The underlying problem, researchers point out, is our food system’s reliance on monoculture. Similar examples abound, from olive trees in Southern Italy to orange trees in Florida.

Perhaps, then, we should look to countries like Uganda, where there are about 95 varieties of banana, with most small-scale farmers growing several types on their lands. According to Edie Mukiibi, a Ugandan banana farmer and the president of Slow Food International, a non-profit organization protecting local foods and traditions, this kind of biodiversity can save farmers from economic collapse. Although TR4 has not yet been detected in Uganda, the previous strains have—and Ugandan farmers have learned how to live with them.

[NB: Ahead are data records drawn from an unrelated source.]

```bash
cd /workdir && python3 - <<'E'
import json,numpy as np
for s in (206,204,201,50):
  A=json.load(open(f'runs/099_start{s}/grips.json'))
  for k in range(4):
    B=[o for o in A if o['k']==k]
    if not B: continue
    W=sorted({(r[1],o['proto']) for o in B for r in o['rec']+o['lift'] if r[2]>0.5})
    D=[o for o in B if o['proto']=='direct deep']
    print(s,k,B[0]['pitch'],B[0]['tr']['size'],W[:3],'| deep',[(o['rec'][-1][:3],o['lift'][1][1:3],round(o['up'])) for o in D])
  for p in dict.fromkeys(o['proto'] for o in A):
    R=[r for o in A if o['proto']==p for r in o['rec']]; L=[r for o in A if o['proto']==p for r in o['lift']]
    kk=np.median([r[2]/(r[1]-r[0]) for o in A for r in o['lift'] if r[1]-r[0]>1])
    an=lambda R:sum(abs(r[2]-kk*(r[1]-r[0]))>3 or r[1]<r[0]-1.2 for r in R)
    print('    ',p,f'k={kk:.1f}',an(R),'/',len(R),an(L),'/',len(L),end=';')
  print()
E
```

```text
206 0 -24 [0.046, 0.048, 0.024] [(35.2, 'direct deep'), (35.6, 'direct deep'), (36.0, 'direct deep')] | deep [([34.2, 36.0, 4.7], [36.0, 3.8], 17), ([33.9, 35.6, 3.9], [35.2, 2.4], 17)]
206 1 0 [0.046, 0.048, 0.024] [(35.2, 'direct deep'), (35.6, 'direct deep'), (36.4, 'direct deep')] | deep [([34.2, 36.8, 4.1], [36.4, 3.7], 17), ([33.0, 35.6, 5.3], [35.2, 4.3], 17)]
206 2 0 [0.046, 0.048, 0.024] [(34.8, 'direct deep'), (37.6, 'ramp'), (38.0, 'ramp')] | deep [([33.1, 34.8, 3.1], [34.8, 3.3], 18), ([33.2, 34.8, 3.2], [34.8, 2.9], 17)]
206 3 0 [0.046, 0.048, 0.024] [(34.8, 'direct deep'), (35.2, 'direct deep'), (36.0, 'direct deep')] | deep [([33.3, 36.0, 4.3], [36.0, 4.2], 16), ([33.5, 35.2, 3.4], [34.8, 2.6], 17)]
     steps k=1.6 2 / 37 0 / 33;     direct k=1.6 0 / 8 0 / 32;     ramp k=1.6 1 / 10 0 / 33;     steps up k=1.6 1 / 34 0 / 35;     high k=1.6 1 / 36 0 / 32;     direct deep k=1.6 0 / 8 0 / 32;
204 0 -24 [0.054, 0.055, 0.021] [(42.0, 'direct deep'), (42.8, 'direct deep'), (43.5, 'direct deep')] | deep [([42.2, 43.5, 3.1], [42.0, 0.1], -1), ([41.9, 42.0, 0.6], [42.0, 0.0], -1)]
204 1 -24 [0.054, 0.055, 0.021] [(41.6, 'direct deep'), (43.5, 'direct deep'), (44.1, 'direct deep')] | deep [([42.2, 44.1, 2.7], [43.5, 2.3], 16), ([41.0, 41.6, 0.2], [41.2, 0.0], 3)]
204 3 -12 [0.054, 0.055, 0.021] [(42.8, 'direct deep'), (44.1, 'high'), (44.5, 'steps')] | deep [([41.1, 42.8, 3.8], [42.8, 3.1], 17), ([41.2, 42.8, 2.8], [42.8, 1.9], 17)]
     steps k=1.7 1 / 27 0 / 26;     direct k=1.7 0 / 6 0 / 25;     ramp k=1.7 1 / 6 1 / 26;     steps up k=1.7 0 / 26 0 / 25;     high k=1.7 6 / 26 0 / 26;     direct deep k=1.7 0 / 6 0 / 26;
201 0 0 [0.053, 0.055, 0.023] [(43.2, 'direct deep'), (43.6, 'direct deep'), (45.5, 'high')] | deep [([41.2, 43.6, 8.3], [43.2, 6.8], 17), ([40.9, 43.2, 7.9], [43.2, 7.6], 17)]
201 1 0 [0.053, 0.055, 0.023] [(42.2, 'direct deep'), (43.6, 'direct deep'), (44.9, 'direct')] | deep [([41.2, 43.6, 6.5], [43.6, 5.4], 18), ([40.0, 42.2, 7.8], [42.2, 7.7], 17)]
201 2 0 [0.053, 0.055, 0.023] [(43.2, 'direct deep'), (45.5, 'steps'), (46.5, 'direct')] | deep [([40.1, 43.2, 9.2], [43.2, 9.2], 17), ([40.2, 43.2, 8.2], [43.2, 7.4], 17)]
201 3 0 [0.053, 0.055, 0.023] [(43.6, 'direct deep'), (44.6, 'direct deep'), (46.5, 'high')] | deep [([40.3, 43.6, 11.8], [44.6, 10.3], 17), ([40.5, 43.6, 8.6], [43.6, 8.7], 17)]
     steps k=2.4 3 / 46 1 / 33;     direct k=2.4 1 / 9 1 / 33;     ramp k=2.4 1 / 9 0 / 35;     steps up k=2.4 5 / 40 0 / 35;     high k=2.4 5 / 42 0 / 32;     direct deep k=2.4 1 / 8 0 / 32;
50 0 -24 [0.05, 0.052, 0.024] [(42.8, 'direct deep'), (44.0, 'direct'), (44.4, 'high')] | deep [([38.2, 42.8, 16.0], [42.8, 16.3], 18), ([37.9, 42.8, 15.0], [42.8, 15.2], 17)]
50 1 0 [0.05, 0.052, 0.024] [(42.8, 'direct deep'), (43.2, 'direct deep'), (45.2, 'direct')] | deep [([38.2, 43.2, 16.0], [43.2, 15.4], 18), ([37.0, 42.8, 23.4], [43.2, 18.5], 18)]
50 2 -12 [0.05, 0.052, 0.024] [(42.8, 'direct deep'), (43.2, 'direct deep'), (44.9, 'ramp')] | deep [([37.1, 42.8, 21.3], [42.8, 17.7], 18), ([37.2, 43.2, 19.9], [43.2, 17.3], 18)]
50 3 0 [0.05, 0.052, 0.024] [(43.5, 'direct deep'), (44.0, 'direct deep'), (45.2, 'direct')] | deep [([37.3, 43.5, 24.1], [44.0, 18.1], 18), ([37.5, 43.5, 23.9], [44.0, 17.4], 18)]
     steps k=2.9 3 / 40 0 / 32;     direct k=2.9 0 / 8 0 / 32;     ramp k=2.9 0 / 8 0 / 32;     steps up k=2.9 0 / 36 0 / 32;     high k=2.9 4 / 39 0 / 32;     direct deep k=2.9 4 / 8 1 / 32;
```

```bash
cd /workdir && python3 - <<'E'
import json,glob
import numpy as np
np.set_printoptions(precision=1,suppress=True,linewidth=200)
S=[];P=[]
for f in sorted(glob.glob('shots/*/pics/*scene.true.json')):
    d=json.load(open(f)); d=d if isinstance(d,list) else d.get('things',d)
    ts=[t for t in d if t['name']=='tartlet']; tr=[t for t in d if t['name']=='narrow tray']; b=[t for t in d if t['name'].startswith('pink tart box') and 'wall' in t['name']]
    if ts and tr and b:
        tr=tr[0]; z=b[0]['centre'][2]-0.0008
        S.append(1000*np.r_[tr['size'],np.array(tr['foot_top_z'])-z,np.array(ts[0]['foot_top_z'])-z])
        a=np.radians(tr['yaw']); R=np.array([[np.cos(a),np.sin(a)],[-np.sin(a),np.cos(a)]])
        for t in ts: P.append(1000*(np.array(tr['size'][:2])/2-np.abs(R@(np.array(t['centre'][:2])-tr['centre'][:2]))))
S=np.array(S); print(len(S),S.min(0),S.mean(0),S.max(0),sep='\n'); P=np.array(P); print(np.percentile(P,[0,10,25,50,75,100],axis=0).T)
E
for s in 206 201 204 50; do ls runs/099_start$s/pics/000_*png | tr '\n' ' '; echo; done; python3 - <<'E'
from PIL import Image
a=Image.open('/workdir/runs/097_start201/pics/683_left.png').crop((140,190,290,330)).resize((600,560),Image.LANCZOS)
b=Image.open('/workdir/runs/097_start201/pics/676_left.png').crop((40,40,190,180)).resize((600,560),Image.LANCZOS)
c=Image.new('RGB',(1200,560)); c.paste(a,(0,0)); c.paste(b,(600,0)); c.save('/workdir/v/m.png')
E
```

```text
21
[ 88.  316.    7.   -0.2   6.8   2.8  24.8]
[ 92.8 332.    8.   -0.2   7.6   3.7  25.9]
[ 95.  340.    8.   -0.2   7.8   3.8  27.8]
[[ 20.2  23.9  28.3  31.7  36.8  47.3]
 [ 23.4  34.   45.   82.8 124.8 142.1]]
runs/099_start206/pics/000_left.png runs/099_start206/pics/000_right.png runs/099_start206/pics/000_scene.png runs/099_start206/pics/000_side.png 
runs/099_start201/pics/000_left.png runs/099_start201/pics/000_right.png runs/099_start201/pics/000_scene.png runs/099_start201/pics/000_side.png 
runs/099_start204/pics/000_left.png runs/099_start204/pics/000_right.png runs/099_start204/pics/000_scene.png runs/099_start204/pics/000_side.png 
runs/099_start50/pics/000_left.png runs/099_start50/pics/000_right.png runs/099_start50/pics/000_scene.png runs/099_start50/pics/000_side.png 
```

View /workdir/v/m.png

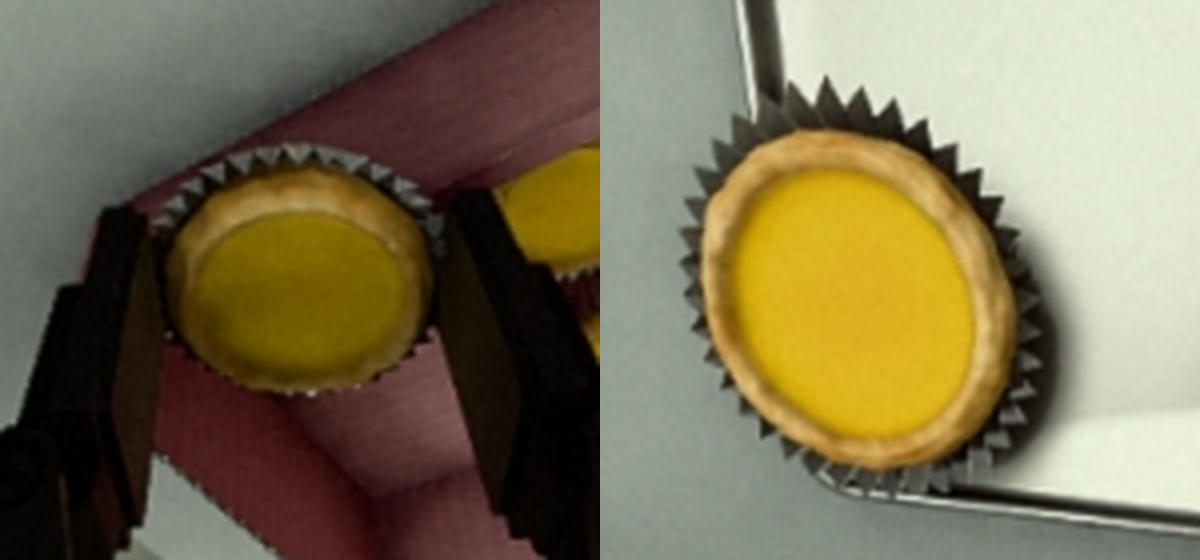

“This is the beauty of planting different varieties [following] our traditional system, because we know different bananas respond differently to different environmental problems,” Mukiibi says. “At the end of the day, you will still have some bananas to feed your family, you will have some bananas to take to the market, and then life will go on.” 

Bubici believes that African banana biodiversity can play an essential role in the containment of the pathogen’s spread, but only in specific local scenarios like Uganda, where bananas are a staple food and part of the culture. 

Of course, Uganda alone cannot provide bananas to the whole world. But if other countries followed its example—trading in unsustainable monocultures for the long-lasting benefits of biodiversity—we just might ensure the long-term survival of our beloved yellow fruits.